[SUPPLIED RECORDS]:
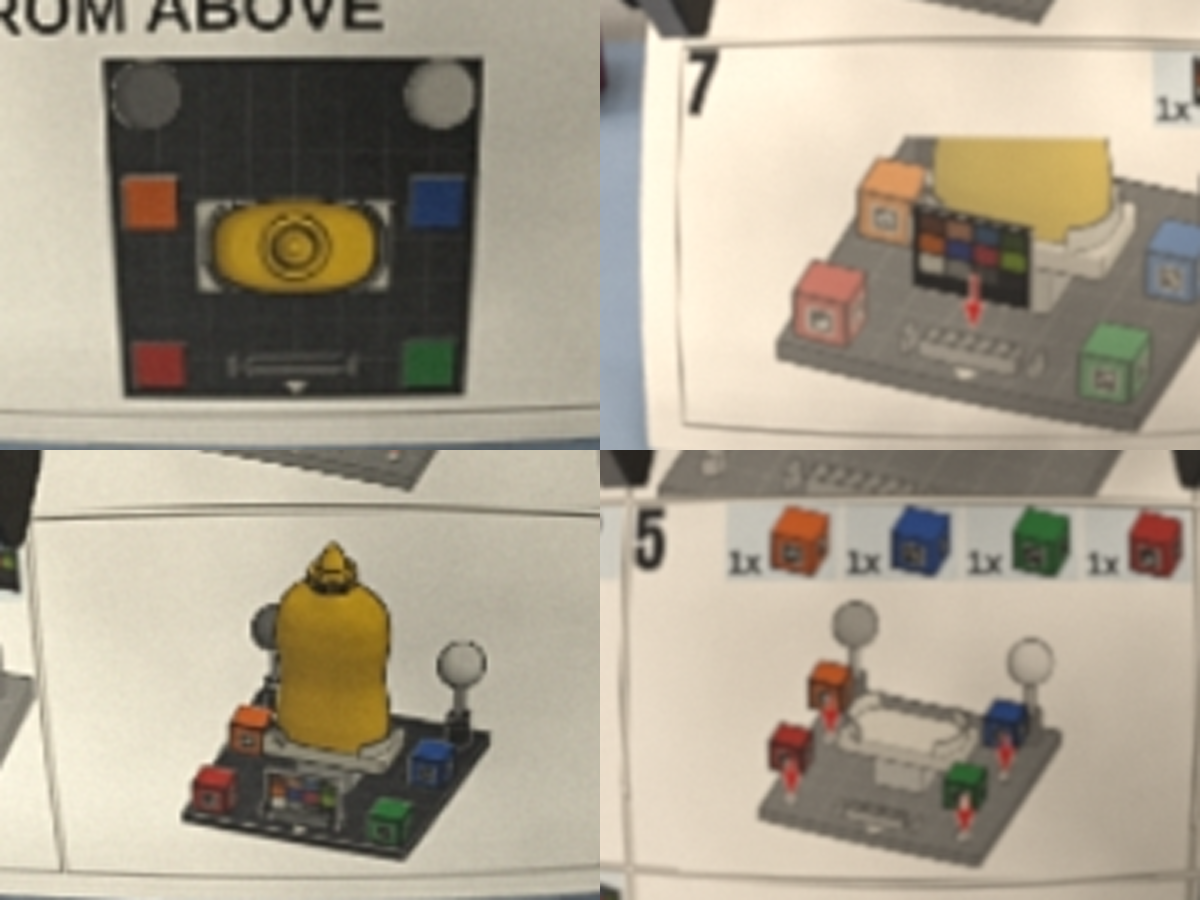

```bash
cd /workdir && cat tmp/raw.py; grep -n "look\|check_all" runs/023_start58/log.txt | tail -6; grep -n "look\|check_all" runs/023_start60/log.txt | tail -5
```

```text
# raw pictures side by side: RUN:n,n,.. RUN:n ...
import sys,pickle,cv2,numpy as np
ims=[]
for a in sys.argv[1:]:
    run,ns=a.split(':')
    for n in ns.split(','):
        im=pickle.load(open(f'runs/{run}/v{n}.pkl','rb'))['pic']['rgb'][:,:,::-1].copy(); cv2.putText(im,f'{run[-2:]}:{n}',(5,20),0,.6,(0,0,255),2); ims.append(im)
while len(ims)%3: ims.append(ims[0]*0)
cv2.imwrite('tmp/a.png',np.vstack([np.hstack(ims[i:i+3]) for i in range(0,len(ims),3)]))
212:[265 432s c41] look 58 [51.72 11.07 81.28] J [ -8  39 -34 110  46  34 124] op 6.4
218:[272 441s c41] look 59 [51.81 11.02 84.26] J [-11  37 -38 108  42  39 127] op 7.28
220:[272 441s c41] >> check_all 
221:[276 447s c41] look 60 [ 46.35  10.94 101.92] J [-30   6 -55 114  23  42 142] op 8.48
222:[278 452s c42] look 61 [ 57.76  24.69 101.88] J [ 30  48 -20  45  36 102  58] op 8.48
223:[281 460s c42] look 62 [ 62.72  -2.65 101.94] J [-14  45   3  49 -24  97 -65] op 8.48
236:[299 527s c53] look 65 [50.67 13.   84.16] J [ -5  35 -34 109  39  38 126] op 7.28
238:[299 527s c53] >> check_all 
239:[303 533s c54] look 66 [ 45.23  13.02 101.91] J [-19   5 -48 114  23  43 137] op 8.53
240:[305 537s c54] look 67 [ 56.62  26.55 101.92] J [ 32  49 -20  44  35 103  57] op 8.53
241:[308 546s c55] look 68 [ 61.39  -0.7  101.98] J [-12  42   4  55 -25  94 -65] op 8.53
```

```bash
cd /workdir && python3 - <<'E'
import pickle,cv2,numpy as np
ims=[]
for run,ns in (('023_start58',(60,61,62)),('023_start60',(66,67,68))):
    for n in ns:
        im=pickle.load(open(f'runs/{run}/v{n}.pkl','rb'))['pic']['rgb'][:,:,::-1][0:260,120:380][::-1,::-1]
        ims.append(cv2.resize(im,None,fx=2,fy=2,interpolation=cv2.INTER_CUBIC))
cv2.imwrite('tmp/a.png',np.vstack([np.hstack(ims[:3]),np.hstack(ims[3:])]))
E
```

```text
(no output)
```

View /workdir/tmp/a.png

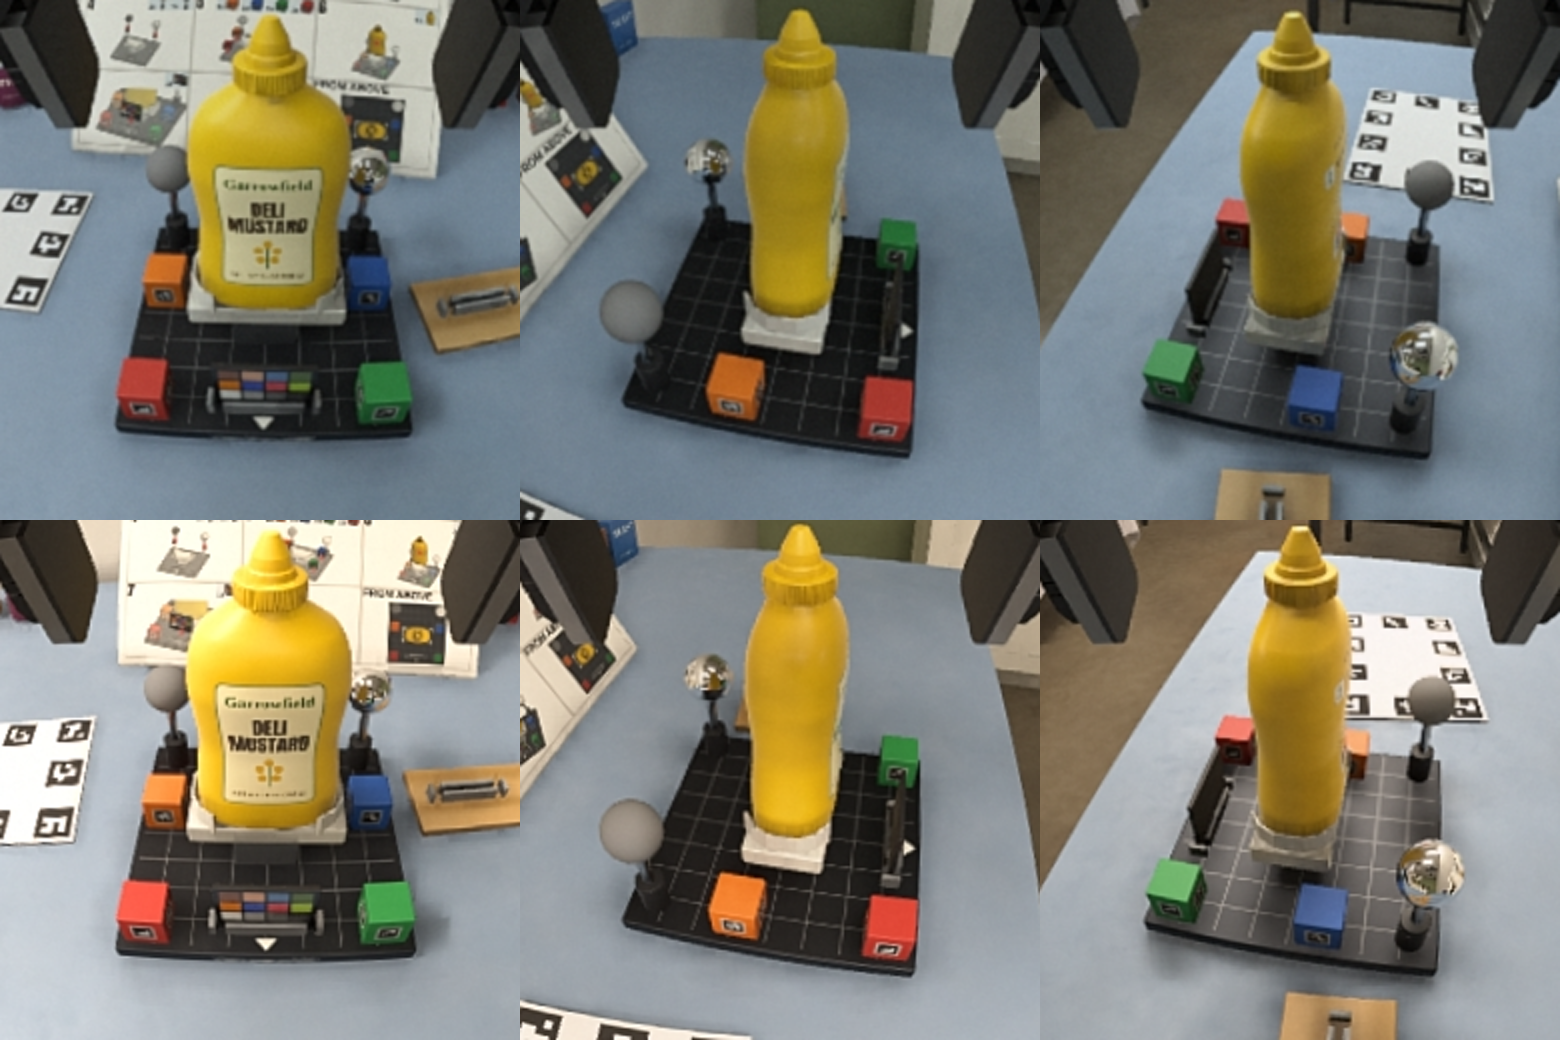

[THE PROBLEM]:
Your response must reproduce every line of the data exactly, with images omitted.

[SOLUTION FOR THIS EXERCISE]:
```bash
cd /workdir && cat tmp/raw.py; grep -n "look\|check_all" runs/023_start58/log.txt | tail -6; grep -n "look\|check_all" runs/023_start60/log.txt | tail -5
```

```text
# raw pictures side by side: RUN:n,n,.. RUN:n ...
import sys,pickle,cv2,numpy as np
ims=[]
for a in sys.argv[1:]:
    run,ns=a.split(':')
    for n in ns.split(','):
        im=pickle.load(open(f'runs/{run}/v{n}.pkl','rb'))['pic']['rgb'][:,:,::-1].copy(); cv2.putText(im,f'{run[-2:]}:{n}',(5,20),0,.6,(0,0,255),2); ims.append(im)
while len(ims)%3: ims.append(ims[0]*0)
cv2.imwrite('tmp/a.png',np.vstack([np.hstack(ims[i:i+3]) for i in range(0,len(ims),3)]))
212:[265 432s c41] look 58 [51.72 11.07 81.28] J [ -8  39 -34 110  46  34 124] op 6.4
218:[272 441s c41] look 59 [51.81 11.02 84.26] J [-11  37 -38 108  42  39 127] op 7.28
220:[272 441s c41] >> check_all 
221:[276 447s c41] look 60 [ 46.35  10.94 101.92] J [-30   6 -55 114  23  42 142] op 8.48
222:[278 452s c42] look 61 [ 57.76  24.69 101.88] J [ 30  48 -20  45  36 102  58] op 8.48
223:[281 460s c42] look 62 [ 62.72  -2.65 101.94] J [-14  45   3  49 -24  97 -65] op 8.48
236:[299 527s c53] look 65 [50.67 13.   84.16] J [ -5  35 -34 109  39  38 126] op 7.28
238:[299 527s c53] >> check_all 
239:[303 533s c54] look 66 [ 45.23  13.02 101.91] J [-19   5 -48 114  23  43 137] op 8.53
240:[305 537s c54] look 67 [ 56.62  26.55 101.92] J [ 32  49 -20  44  35 103  57] op 8.53
241:[308 546s c55] look 68 [ 61.39  -0.7  101.98] J [-12  42   4  55 -25  94 -65] op 8.53
```

```bash
cd /workdir && python3 - <<'E'
import pickle,cv2,numpy as np
ims=[]
for run,ns in (('023_start58',(60,61,62)),('023_start60',(66,67,68))):
    for n in ns:
        im=pickle.load(open(f'runs/{run}/v{n}.pkl','rb'))['pic']['rgb'][:,:,::-1][0:260,120:380][::-1,::-1]
        ims.append(cv2.resize(im,None,fx=2,fy=2,interpolation=cv2.INTER_CUBIC))
cv2.imwrite('tmp/a.png',np.vstack([np.hstack(ims[:3]),np.hstack(ims[3:])]))
E
```

```text
(no output)
```

View /workdir/tmp/a.png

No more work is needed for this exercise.